Question

A jar contains 10 blue marbles, 5 red marbles, 4 green marbles, and 1 yellow marble. Two marbles are chosen (without replacement). (a) What is the probability that one will be green and the other red? (b) What is the probability that one will be blue and the other yellow?

Short answer

(a) \(\frac{2}{19}\); (b) \(\frac{1}{19}\).

Step-by-step solution

Identify the Total Number of Marbles

First, determine the total number of marbles in the jar. Add together the number of blue, red, green, and yellow marbles: 10 + 5 + 4 + 1 = 20 marbles.

Calculate Total Outcomes for Choosing Two Marbles

Next, calculate the total number of ways to choose 2 marbles from 20. Use the combination formula \( \binom{n}{r} = \frac{n!}{r!(n-r)!} \). So, \( \binom{20}{2} = \frac{20!}{2!(20-2)!} = 190 \).

Calculate Probability for One Green and One Red Marble

Calculate the number of ways to choose 1 green and 1 red marble. First, choose 1 green marble from 4: \( \binom{4}{1} = 4 \), and 1 red marble from 5: \( \binom{5}{1} = 5 \). Multiply these results to find the number of favorable outcomes: 4 * 5 = 20. Divide this by the total number of combinations to get the probability: \( \frac{20}{190} = \frac{2}{19} \).

Calculate Probability for One Blue and One Yellow Marble

Calculate the number of ways to choose 1 blue and 1 yellow marble. First, choose 1 blue marble from 10: \( \binom{10}{1} = 10 \), and 1 yellow marble from 1: \( \binom{1}{1} = 1 \). Multiply these results to find the number of favorable outcomes: 10 * 1 = 10. Divide this by the total number of combinations to get the probability: \( \frac{10}{190} = \frac{1}{19} \).

Key concepts

Combinatorics

Combinatorics is a branch of mathematics that deals with counting, arrangement, and combination of objects. In probability theory, combinatorics plays a crucial role as it helps in determining how likely certain events are to occur.

One of the essential tools in combinatorics is the combination formula, denoted as \( \binom{n}{r} \). This formula calculates the number of ways to choose \( r \) objects from \( n \) total objects without regard to order. The formula for this computation is given by:

• \( \binom{n}{r} = \frac{n!}{r!(n-r)!} \)

Here, \( n! \) (read as "n factorial") is the product of all positive integers from 1 to \( n \).
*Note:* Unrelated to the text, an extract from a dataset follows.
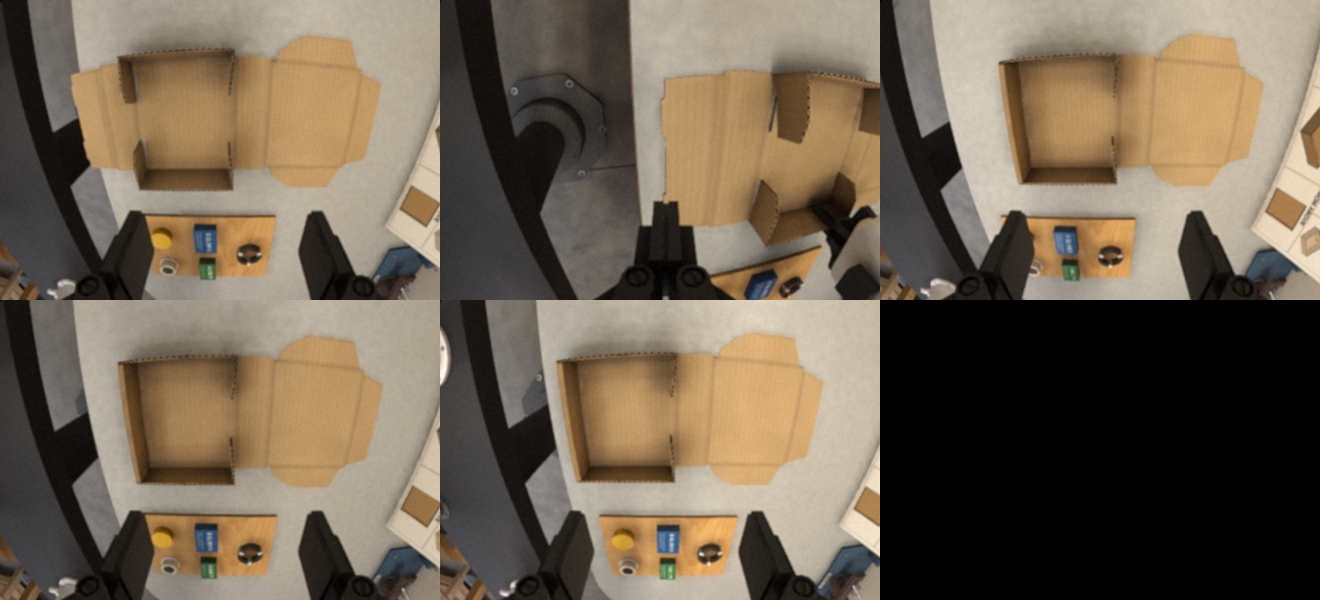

In our exercise, when determining the total number of ways to select two marbles from a set of 20, we used the combination formula: \( \binom{20}{2} = 190 \). This number represents all possible ways to pick any two marbles from the jar, irrelevant of their color. The computation serves as the foundation for further probability calculations in this scenario.

Conditional Probability

Conditional probability refers to the likelihood of an event occurring, given that another event has already occurred. In the context of this exercise, if we need to select one green marble and one red marble from a jar, it involves a condition: after one marble is chosen, the probability of the second marble being of the other specified color changes.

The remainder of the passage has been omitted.